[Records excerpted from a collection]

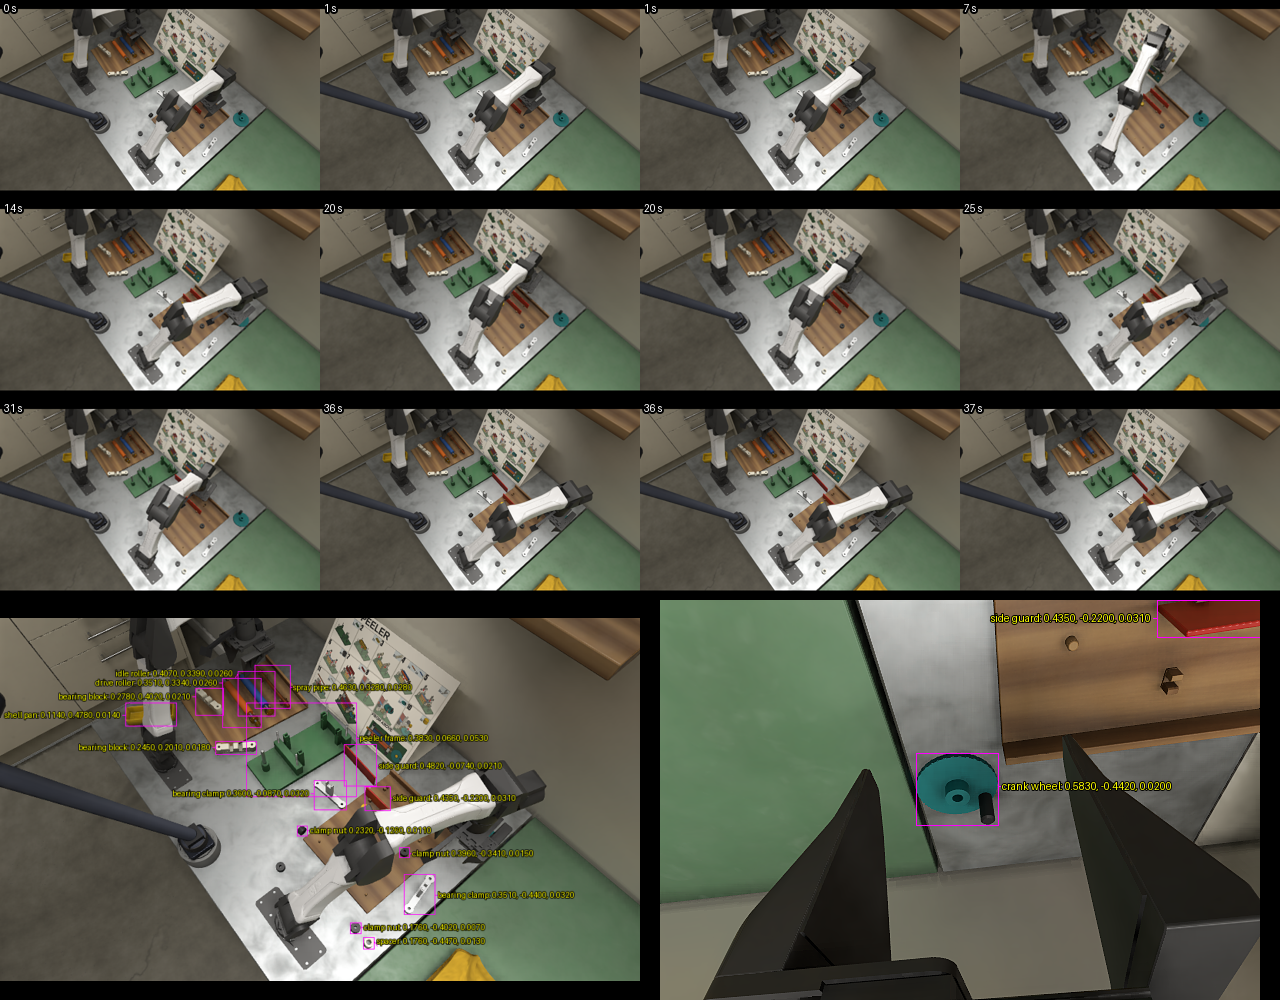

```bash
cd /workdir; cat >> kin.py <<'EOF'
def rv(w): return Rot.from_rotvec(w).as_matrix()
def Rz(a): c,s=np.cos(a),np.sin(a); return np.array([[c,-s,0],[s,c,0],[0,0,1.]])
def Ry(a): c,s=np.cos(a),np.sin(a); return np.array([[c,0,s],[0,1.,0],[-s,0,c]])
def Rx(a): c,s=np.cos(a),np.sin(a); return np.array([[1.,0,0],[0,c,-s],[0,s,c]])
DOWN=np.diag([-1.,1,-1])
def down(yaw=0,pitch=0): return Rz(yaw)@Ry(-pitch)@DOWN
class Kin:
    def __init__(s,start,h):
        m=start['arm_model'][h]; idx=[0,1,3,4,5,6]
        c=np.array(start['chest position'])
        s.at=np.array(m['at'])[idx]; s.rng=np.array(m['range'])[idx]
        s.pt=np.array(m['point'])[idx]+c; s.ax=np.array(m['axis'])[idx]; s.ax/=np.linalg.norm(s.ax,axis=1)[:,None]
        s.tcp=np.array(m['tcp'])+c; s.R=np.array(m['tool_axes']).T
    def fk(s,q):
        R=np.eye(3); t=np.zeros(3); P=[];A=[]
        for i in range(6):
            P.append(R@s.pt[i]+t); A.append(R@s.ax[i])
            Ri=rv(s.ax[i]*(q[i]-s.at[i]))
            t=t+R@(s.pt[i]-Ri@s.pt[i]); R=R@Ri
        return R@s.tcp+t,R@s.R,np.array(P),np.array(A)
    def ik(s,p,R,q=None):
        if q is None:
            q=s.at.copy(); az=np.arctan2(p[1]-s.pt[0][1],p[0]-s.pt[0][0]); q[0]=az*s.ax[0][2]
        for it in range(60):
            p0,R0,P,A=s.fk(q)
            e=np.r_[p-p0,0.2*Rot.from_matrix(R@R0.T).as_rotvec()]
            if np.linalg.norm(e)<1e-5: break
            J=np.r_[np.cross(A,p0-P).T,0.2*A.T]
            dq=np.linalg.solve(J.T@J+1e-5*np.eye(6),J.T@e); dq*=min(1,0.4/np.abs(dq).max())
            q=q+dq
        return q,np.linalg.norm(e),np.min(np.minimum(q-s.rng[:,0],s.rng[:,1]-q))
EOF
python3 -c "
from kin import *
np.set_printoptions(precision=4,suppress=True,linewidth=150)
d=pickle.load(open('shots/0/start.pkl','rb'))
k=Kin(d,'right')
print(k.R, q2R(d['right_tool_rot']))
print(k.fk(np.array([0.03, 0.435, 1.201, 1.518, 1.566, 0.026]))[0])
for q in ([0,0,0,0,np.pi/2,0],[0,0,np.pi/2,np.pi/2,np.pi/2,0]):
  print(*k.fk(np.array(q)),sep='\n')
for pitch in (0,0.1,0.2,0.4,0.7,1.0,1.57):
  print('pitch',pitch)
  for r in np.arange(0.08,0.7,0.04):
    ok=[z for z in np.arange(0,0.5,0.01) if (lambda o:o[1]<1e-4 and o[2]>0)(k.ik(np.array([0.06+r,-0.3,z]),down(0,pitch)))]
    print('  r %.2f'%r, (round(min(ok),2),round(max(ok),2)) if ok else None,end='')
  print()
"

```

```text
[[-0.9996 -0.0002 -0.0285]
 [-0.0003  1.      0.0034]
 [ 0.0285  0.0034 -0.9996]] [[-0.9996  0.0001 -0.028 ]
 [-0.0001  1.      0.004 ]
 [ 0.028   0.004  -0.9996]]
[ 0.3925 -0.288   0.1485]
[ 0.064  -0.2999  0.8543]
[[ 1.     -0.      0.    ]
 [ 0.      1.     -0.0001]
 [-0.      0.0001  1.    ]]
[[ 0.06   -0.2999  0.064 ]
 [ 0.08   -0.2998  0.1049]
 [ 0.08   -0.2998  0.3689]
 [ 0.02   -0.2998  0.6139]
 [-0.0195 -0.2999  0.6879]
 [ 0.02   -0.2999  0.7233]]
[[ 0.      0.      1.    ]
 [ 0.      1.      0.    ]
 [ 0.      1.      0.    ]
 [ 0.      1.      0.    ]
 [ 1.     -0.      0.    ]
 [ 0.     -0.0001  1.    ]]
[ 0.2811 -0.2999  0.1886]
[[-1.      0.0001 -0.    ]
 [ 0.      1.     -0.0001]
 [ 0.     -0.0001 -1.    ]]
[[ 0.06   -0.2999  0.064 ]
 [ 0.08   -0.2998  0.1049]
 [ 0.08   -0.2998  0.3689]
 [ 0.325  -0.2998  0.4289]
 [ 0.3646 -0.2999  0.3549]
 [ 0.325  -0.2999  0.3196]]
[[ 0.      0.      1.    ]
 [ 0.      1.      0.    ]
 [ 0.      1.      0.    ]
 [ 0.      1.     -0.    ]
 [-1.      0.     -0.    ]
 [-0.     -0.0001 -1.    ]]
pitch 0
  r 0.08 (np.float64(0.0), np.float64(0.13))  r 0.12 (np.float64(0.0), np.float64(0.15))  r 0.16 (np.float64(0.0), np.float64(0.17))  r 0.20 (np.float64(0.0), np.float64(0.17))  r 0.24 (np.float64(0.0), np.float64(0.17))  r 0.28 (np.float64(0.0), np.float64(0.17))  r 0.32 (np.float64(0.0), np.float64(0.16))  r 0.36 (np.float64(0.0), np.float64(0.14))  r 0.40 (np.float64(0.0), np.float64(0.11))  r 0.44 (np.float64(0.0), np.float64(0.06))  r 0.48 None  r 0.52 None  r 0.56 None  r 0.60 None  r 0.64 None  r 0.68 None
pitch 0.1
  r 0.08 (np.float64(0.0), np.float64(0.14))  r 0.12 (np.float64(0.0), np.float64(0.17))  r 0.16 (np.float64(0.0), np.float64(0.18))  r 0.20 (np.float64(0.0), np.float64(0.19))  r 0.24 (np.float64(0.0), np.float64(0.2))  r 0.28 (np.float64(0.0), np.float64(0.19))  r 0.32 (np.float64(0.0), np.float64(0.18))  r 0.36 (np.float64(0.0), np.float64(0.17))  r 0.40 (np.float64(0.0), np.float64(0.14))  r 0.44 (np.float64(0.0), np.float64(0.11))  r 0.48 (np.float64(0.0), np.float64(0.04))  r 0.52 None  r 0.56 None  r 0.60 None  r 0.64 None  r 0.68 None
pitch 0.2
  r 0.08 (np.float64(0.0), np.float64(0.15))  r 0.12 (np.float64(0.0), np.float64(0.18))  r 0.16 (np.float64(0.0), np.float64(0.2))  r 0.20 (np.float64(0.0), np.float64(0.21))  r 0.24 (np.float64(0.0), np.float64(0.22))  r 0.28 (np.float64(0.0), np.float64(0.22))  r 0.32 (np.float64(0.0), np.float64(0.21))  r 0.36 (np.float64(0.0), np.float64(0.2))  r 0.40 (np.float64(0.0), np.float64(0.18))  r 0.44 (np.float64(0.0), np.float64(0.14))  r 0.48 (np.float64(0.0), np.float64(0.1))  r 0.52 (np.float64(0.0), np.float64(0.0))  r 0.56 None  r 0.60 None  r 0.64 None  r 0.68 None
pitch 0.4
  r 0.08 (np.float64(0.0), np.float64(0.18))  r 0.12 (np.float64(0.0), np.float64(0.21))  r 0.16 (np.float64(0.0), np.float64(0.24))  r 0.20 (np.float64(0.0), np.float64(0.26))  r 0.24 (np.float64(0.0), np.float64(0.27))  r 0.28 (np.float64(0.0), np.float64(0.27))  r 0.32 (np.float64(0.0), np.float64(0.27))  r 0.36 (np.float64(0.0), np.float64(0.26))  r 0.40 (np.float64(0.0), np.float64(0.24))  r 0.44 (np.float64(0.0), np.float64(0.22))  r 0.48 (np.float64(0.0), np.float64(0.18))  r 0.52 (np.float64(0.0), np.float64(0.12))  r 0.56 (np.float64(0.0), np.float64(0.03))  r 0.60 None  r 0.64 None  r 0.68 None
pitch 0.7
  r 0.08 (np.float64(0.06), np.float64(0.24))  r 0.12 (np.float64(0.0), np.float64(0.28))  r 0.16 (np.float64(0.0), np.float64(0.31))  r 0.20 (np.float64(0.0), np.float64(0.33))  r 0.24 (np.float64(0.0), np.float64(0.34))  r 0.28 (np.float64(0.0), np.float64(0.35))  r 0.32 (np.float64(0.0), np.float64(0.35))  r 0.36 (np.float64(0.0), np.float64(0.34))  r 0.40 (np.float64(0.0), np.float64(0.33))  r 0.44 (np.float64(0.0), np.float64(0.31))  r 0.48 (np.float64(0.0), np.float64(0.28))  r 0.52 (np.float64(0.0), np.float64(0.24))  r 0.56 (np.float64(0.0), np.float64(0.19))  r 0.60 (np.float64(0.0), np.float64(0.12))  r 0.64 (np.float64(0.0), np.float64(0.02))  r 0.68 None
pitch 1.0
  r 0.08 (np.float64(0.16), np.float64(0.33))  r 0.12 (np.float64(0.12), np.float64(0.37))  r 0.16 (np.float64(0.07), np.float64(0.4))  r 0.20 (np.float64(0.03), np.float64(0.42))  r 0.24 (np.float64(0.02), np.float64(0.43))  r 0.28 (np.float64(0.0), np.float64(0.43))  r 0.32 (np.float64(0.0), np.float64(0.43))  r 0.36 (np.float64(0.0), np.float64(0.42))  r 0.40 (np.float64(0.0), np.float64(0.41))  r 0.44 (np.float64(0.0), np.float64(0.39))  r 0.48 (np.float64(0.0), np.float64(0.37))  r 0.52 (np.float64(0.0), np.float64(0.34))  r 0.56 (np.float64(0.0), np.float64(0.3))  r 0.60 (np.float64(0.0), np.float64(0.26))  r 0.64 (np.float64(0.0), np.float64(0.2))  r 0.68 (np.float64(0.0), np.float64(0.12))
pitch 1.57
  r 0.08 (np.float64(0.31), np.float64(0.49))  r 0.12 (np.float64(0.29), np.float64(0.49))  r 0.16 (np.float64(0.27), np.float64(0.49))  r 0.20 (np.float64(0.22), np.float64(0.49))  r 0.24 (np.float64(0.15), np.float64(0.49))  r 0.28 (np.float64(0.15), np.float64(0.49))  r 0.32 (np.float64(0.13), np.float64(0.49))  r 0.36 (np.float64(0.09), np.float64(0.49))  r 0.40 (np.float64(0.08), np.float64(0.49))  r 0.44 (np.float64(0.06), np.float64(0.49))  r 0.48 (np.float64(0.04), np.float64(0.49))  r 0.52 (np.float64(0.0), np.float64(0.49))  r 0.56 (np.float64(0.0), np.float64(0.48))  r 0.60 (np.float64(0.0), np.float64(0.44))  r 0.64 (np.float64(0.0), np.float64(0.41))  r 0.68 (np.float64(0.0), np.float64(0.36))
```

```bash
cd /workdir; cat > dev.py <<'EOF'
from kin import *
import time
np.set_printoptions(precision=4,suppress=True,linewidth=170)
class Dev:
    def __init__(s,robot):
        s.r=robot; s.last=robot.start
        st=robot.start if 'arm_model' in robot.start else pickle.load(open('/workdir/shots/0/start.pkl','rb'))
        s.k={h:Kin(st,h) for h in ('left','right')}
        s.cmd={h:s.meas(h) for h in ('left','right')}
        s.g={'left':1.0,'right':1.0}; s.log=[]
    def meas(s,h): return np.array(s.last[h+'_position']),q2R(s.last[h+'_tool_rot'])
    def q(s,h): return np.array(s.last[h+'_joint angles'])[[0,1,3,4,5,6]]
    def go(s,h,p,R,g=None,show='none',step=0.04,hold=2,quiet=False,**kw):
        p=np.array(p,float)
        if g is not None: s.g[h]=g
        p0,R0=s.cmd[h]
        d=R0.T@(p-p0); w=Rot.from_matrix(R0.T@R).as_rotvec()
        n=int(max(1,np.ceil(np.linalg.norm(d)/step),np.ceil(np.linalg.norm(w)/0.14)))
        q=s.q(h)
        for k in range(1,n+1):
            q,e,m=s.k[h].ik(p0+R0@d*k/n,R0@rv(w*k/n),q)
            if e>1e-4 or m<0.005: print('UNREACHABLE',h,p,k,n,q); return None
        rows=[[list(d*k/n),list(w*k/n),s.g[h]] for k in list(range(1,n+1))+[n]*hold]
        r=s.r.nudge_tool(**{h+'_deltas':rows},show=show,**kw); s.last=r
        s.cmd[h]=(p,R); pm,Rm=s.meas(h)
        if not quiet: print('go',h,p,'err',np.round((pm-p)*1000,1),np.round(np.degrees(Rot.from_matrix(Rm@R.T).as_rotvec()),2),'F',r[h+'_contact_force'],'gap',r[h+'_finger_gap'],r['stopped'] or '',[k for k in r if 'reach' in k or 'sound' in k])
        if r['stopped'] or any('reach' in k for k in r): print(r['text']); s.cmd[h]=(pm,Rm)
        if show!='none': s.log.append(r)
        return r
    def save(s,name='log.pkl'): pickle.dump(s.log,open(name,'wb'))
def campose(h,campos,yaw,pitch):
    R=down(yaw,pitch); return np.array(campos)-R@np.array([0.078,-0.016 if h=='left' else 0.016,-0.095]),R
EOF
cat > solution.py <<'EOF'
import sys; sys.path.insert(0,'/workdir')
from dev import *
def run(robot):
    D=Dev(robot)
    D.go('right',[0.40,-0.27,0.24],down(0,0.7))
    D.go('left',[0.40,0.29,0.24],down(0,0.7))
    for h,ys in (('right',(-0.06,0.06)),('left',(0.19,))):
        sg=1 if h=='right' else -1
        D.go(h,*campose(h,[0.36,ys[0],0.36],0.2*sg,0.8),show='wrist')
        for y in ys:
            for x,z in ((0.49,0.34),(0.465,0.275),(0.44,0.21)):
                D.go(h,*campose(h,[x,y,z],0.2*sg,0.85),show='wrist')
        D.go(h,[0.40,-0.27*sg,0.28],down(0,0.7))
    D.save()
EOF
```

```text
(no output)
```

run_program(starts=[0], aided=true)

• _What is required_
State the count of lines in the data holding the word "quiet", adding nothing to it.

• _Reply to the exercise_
2